Wick Communications

Building relationships pays off

In journalism on February 24, 2011 at 11:45 am

It’s worth noting that solid relationships with news sources come in handy all the time – not just when disaster strikes. Take a recent story from the Argus Observer in Ontario, Ore.

When Saint Alphonsus Medical Center announced plans to build a 30,000-square-foot expansion – a move that will bring more doctors and services to the area – hospital administrators told the local newspaper first. That didn’t just happen. It happened because Publisher John Dillon took the time to build relationships with people at the hospital – people he knew were newsmakers. Here’s what John told me about this story in an e-mail:

I came to the Argus in 2003 and started working on the relationship by volunteering on committees and groups where hospital employees were involved. Over time, things got better and I was able to get about $20,000 a year in advertising revenue and they were talking to reporters and giving us information.
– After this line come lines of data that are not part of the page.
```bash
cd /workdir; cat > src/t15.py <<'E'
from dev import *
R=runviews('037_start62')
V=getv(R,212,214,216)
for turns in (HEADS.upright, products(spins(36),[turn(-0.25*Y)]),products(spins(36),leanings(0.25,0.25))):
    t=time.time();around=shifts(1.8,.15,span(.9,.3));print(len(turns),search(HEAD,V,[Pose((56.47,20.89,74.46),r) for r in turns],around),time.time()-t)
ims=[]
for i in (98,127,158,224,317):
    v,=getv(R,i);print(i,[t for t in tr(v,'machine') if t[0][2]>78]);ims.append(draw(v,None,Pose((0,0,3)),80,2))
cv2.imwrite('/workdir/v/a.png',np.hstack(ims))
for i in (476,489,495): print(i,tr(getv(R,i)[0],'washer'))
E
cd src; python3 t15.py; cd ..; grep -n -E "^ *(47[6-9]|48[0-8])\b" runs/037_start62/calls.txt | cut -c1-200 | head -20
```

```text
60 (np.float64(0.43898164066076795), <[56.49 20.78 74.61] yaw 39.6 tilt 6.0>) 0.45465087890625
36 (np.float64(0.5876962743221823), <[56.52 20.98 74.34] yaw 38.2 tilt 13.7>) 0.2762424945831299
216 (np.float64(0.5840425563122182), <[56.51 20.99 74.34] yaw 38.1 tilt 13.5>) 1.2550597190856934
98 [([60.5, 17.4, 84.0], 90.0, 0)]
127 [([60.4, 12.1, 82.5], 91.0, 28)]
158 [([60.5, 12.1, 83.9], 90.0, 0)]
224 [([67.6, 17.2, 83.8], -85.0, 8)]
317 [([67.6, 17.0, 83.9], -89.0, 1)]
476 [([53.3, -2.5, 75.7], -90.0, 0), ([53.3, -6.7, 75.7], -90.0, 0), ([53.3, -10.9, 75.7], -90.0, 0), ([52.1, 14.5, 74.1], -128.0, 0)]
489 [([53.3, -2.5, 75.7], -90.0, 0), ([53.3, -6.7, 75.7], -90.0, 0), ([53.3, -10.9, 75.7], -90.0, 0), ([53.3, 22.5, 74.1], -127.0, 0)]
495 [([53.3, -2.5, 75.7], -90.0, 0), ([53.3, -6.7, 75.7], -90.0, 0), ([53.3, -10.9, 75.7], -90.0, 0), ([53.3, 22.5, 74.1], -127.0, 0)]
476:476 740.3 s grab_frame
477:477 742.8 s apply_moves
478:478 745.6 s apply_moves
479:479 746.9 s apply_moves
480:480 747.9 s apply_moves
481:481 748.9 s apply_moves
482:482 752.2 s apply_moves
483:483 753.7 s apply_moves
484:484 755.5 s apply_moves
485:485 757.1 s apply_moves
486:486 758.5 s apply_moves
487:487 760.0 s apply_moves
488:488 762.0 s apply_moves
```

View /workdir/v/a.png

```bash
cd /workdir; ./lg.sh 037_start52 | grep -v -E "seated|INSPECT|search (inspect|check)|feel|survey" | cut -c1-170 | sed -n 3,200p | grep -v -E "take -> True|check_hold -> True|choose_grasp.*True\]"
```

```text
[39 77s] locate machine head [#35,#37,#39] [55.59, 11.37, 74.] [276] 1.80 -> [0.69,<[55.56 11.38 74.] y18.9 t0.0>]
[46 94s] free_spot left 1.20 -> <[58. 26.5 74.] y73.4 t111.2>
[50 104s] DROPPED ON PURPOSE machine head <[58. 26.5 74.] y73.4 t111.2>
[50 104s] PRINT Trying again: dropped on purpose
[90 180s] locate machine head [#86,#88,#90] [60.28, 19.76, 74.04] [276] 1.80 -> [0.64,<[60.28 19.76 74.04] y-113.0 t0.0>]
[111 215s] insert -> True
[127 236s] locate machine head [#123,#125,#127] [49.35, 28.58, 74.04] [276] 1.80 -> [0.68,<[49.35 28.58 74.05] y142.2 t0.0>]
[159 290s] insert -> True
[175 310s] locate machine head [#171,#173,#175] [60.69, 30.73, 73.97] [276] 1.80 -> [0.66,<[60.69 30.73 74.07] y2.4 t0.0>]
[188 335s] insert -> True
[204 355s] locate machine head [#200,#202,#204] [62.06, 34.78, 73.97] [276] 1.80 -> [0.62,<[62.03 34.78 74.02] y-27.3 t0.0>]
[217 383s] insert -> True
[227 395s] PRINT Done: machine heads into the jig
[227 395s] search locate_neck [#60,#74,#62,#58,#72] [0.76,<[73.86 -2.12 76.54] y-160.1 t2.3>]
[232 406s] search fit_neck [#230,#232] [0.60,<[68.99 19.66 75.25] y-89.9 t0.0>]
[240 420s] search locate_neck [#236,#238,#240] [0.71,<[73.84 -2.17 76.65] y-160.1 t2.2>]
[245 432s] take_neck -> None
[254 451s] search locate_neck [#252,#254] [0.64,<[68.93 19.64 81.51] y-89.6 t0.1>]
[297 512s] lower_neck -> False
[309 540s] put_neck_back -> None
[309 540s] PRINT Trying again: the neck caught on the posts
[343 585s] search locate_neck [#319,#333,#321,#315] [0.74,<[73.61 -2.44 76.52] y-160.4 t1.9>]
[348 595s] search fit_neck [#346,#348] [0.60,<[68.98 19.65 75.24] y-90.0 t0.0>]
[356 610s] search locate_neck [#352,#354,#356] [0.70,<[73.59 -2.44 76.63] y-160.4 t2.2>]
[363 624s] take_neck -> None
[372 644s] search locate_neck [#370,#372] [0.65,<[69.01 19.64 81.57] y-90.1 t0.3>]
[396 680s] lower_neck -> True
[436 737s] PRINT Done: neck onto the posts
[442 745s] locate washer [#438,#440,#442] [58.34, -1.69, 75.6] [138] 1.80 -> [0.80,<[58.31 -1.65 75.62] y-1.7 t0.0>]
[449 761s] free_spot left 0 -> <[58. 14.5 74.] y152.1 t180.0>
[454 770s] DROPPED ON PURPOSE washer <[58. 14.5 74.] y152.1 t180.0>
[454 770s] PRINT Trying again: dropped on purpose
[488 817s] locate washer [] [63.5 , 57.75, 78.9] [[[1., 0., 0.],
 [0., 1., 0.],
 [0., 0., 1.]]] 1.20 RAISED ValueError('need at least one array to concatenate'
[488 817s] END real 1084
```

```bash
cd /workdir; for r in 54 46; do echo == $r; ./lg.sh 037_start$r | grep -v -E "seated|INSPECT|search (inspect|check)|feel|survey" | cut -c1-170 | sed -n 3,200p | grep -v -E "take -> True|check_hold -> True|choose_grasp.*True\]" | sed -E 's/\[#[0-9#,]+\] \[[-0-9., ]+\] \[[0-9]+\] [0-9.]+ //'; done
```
I have kept a very good relationship with the marketing director and she and I have worked on an agreement that when they have an announcement she give us the information and as soon as they announce to their staff, we post as breaking news and get in the next printed publication. I have let her know that I will continue this until I start hearing the information on the street before we are able to break it…

This recent example is not the first time this has happened. Last fall, the hospital was purchased along with two other hospitals in our region by a Boise-based hospital. The marketing director made sure we had the information and broke it on the Web and in print before the other two much, much larger papers in the valley had it. Timing is key and the hospital knows our schedule and deadlines and always keep us in mind first.

The hospital is not really on anyone’s beat but they do get good coverage for being such a huge part of our community.

Newspapering is all about creating relationships every day. It’s a process that doesn’t always bear fruit today and in fact may never bear fruit like this. But it’s probably the most effective tool we have.